Exits: A soon to be ghost town
The limits of willful suffering, industry as proverb, and the Jazz's reliable basketball.
Willful suffering, the kind of misery that is measured and entered into by a conscious choice, is always temporary. Basketball seasons, in the grand scheme of things, are fleeting, and not a particularly noble thing to suffer for. While I waffle on any forced discomfort — there’s already so much out there ready and waiting if you’re hard up for some — for the sake of personal benevolence, when one is being paid in the millions for it, that’s not the kind of suffering you’re taking home with you.
There was only going to be so much pain Snyder would wane away his career for, especially when it seems these years of quiet toil have earned him rumoured entry into one of the most hallowed and/or overblown, depending on how you look at it, roles in the league — next head coach of the Spurs.

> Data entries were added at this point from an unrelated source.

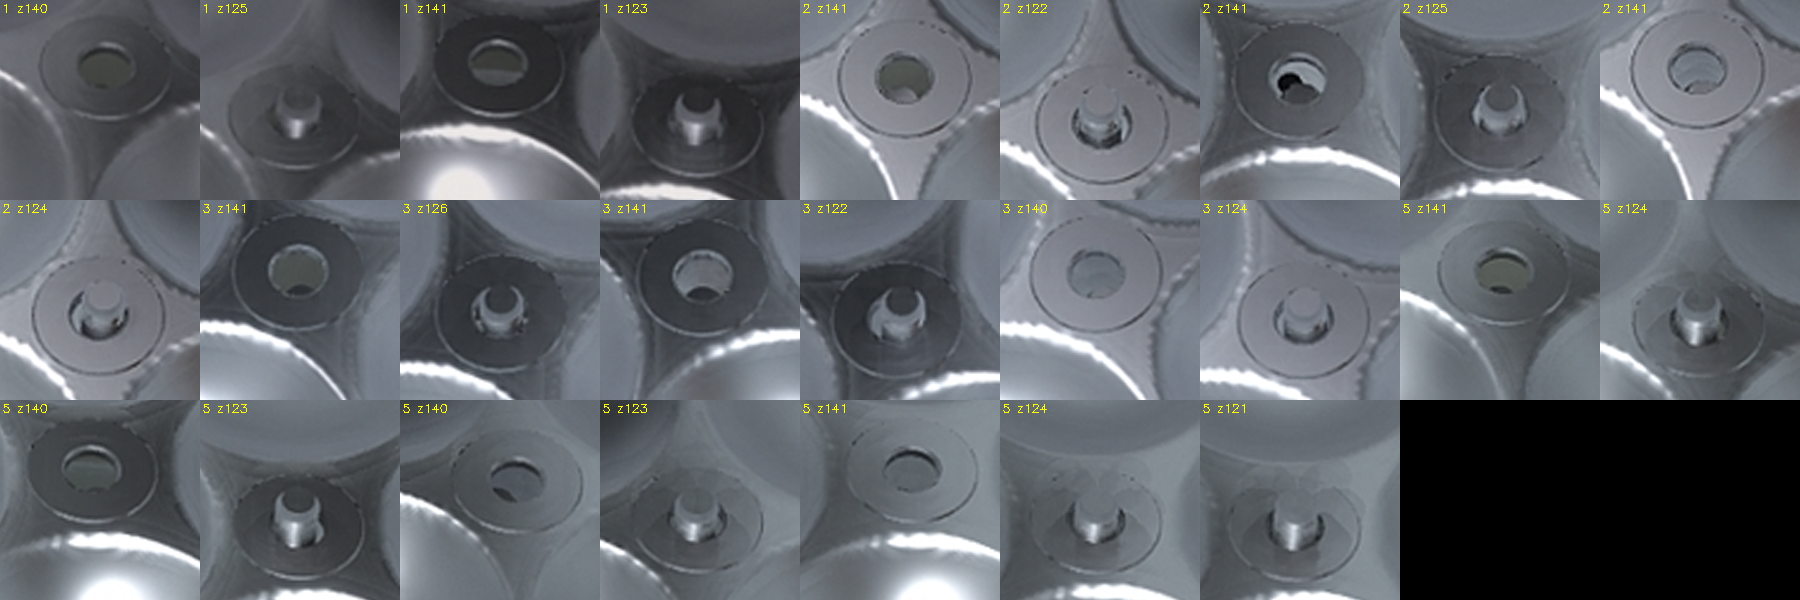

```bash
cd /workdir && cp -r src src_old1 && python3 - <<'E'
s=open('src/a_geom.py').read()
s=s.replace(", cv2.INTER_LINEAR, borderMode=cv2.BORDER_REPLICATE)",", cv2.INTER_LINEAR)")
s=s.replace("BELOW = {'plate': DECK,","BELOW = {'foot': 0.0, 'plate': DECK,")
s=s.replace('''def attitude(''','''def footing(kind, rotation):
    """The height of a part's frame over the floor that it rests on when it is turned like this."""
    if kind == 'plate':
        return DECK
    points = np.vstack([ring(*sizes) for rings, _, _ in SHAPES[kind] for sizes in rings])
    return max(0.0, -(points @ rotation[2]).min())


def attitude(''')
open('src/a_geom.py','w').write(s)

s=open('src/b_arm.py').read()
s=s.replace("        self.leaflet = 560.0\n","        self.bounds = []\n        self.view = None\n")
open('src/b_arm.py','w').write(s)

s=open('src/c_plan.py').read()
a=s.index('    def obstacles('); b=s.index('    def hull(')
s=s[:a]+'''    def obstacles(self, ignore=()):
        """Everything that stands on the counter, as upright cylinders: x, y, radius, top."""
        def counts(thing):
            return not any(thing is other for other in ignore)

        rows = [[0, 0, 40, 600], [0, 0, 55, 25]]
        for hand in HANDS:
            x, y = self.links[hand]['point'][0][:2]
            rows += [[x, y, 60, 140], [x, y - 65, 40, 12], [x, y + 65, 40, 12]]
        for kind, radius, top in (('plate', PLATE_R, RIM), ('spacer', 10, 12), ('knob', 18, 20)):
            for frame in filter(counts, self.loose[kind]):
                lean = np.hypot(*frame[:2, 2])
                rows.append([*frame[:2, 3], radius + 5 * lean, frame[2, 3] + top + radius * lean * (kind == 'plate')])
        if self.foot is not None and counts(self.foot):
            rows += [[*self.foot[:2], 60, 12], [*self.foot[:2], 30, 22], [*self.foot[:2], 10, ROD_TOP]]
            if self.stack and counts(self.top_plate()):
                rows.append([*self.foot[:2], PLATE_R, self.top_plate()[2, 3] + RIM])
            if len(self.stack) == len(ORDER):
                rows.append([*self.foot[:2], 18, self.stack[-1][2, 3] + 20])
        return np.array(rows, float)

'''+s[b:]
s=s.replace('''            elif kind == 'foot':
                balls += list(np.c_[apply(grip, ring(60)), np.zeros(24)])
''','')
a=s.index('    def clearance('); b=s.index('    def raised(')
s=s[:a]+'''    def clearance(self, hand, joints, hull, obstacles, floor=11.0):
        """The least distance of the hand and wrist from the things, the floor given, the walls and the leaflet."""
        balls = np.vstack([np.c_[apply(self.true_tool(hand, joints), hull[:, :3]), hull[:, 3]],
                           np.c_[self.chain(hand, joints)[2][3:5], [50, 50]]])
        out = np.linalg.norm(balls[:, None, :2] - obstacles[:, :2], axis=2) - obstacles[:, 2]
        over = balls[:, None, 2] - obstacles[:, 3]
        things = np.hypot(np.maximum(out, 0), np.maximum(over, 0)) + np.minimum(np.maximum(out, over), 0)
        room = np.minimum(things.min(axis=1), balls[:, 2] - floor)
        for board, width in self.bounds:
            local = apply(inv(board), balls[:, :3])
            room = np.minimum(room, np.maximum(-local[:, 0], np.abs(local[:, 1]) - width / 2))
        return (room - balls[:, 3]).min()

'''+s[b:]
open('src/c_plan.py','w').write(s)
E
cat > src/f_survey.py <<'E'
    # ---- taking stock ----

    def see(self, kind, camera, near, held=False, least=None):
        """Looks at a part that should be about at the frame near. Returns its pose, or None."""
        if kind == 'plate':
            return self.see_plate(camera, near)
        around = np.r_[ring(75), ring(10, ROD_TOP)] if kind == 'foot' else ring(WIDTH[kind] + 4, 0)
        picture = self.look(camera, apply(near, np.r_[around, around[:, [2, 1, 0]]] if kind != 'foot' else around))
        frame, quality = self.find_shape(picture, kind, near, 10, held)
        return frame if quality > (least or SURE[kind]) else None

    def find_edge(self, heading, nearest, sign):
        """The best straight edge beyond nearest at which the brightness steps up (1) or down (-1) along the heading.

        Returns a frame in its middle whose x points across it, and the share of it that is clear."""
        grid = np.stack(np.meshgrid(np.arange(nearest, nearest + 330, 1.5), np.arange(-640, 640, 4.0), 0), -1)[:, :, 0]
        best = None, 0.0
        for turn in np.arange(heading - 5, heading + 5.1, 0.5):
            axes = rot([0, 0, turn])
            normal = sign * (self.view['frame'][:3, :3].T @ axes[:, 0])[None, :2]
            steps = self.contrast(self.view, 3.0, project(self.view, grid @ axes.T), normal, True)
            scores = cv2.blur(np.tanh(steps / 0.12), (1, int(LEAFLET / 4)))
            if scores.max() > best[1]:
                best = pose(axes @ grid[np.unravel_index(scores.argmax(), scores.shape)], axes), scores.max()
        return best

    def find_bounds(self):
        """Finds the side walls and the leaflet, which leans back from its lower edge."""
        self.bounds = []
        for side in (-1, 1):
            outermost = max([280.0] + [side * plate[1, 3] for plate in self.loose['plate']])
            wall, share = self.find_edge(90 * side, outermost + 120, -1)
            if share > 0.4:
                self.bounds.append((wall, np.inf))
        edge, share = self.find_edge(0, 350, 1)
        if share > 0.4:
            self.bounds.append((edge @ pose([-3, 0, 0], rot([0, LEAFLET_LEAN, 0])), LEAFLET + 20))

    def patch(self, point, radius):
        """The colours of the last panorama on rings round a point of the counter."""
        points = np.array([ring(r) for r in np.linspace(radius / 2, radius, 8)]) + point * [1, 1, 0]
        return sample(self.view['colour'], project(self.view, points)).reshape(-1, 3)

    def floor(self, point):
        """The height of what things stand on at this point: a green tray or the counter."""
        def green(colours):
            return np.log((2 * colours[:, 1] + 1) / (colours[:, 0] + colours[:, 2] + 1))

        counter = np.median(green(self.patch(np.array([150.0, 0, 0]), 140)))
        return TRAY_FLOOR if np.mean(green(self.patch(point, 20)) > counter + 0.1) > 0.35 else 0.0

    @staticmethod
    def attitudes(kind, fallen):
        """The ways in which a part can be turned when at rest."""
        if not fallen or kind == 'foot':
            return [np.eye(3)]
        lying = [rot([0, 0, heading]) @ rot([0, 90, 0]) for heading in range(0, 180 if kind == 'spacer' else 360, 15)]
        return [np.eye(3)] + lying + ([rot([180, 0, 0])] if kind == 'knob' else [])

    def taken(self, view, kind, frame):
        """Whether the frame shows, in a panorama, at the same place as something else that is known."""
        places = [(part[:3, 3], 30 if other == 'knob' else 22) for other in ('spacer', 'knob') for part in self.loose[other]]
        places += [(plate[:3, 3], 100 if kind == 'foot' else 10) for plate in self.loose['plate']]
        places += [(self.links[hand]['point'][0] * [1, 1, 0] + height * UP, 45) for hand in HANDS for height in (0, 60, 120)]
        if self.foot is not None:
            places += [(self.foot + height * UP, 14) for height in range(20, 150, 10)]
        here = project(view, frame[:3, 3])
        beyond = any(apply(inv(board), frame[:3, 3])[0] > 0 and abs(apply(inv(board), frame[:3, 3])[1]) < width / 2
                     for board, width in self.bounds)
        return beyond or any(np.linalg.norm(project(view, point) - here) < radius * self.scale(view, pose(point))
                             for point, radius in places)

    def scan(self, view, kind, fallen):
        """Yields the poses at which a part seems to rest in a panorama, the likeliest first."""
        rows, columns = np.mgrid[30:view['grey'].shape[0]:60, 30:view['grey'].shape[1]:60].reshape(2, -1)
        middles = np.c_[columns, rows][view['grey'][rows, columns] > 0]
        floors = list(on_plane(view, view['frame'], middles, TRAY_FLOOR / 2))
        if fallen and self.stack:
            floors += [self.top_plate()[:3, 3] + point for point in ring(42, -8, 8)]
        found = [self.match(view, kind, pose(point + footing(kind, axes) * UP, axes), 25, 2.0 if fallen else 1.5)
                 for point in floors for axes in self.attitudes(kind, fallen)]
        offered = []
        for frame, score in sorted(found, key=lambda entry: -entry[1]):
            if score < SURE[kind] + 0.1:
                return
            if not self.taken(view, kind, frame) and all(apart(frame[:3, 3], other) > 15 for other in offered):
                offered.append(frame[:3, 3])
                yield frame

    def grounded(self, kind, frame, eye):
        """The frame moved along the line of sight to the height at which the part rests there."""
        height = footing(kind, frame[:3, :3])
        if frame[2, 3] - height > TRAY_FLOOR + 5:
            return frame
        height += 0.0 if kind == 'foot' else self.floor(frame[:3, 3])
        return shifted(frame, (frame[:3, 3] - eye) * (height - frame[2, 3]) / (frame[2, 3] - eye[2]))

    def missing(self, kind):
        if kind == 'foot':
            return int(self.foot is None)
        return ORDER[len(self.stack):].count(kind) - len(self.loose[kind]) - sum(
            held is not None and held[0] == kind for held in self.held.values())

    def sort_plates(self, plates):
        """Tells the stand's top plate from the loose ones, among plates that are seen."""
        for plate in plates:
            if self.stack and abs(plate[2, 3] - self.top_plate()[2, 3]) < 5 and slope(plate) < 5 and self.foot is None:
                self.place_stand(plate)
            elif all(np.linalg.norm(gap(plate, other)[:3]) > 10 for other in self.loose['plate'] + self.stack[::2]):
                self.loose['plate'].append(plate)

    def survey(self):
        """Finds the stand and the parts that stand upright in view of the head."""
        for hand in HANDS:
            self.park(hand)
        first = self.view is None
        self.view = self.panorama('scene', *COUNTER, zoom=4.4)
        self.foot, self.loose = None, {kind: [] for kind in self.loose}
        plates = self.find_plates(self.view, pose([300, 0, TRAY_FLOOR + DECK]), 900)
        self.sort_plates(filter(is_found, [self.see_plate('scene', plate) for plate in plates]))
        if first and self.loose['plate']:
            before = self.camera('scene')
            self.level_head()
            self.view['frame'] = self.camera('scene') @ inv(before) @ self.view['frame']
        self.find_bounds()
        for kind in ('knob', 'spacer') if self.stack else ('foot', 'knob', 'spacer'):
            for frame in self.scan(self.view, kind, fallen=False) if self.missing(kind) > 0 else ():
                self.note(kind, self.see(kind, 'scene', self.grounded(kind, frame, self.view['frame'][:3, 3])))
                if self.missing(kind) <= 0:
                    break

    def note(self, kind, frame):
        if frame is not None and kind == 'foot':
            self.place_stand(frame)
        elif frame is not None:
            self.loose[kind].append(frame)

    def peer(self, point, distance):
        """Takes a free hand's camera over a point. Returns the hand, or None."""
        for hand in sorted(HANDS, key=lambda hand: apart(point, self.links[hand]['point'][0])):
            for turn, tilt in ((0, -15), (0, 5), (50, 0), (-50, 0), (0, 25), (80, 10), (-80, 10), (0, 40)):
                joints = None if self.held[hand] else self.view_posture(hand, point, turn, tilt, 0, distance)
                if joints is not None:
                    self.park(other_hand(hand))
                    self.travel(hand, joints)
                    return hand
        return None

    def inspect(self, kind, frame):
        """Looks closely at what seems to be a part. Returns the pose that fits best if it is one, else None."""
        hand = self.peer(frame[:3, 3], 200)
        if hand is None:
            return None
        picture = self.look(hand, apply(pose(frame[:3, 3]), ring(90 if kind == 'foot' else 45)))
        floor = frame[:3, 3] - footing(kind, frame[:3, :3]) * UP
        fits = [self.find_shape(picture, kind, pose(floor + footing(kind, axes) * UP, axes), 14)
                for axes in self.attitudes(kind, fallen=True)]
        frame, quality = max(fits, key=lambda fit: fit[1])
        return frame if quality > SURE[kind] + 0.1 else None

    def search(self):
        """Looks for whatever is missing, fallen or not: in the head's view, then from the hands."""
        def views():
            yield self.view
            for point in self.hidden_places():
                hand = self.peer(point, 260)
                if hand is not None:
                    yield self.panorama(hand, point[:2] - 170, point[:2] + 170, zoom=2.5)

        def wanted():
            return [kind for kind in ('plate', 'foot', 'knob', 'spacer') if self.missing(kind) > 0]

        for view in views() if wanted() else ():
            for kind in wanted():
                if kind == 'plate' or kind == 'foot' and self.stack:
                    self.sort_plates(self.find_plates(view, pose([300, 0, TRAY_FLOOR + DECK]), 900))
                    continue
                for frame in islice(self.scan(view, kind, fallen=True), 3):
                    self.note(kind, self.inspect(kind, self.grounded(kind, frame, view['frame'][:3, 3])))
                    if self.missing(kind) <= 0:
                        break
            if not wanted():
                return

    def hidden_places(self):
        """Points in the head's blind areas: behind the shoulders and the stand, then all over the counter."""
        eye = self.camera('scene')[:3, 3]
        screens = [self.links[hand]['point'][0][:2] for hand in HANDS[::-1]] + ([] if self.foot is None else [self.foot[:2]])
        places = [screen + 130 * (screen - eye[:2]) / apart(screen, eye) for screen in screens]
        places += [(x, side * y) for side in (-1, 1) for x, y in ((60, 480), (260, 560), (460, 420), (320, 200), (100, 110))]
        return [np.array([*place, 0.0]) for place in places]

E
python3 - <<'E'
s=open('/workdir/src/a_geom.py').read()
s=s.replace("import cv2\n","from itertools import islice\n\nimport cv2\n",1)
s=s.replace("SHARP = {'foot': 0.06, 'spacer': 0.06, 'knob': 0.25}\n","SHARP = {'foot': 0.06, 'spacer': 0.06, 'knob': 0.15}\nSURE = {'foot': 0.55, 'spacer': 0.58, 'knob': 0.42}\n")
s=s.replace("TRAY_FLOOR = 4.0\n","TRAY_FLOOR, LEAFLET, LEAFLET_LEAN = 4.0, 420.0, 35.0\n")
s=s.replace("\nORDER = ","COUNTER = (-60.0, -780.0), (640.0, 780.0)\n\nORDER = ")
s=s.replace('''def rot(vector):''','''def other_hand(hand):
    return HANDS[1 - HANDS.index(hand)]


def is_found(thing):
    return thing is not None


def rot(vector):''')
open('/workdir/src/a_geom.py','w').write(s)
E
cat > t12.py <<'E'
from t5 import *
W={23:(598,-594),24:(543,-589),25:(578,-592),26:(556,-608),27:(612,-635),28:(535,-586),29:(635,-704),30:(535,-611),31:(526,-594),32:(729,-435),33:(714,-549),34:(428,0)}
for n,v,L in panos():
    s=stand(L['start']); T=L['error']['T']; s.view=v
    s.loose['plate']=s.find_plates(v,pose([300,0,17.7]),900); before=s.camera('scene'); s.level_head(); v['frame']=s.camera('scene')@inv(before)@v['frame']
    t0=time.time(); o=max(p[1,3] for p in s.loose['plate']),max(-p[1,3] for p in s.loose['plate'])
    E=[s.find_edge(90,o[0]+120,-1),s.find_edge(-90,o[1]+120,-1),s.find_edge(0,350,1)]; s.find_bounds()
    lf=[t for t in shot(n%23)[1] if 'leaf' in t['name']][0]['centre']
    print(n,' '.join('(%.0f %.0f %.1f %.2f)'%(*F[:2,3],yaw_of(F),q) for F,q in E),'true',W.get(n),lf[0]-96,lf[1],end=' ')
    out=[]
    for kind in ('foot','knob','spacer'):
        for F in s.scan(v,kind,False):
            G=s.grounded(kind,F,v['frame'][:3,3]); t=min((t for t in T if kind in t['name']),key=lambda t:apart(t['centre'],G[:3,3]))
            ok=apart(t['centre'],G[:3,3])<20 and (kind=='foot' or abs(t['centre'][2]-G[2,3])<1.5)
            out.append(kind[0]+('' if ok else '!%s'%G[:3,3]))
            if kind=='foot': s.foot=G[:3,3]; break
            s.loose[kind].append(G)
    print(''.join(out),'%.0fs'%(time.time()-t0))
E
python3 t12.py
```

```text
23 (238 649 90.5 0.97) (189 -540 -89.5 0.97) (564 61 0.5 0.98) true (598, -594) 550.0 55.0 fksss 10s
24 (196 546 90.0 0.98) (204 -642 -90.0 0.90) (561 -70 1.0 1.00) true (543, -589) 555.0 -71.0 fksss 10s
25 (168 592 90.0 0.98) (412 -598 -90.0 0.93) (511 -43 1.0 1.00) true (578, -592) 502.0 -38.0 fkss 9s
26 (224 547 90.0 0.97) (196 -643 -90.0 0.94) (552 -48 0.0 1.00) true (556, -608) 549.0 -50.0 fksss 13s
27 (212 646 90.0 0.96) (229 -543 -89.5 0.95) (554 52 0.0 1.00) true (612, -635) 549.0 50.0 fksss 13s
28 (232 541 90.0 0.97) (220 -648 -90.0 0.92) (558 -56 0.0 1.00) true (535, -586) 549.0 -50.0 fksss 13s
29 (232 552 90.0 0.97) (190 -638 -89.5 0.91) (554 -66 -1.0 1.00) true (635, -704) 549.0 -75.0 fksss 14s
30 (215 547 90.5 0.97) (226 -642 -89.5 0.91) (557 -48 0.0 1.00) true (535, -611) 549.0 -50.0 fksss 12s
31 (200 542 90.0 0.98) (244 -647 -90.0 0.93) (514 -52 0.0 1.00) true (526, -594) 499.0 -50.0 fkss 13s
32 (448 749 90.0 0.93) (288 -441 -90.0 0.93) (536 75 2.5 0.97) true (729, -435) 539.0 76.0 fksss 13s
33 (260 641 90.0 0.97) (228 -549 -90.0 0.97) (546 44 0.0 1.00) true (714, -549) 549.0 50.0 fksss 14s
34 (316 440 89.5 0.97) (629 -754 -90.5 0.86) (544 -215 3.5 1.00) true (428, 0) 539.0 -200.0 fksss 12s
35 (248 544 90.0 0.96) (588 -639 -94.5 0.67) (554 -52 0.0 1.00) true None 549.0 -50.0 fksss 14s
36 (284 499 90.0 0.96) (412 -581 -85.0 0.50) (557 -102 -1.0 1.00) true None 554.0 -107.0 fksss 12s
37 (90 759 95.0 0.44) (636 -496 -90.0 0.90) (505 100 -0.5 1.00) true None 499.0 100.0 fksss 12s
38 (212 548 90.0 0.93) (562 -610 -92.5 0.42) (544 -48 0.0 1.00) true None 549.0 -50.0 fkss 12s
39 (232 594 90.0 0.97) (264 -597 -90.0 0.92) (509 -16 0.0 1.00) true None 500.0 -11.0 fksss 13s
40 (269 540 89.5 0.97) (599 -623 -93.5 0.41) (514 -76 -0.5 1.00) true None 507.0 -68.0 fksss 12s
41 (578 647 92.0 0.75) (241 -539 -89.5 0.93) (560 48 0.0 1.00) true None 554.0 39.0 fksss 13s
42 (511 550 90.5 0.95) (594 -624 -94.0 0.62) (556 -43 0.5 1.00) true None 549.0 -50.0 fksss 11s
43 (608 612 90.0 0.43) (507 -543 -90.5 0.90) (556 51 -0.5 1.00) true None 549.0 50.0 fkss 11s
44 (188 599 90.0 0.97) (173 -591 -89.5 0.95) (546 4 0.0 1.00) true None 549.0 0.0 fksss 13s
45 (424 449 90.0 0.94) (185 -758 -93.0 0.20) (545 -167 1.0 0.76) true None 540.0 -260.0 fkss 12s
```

Utah’s state motto is “Industry”. Their bug is the bee. Their state rock is coal. Do you think this is a place that gets tired of attrition as atonement?
If we’re to believe this is the summer of the Jazz’s discontent, then we’d have to separate the needful suffering the team shored itself through six consecutive playoff appearances with and whatever this new, end of the rope finality is. Snyder suffering for a team he believed in doesn’t make him prone to suffering fools, or a front office shift in the arrival of Danny Ainge that came in the same season the rifts between Utah’s stars got too wide to repair. There’s a lot of coincidence in the NBA, it’s a human-driven enterprise after all, but it’s also a business where timing is everything.
To move on, indeed a mass exodus, could make this a summer of benediction for the Jazz. That is, of course, if they can clock out of martyrdom long enough to enjoy the relief of coming up clean.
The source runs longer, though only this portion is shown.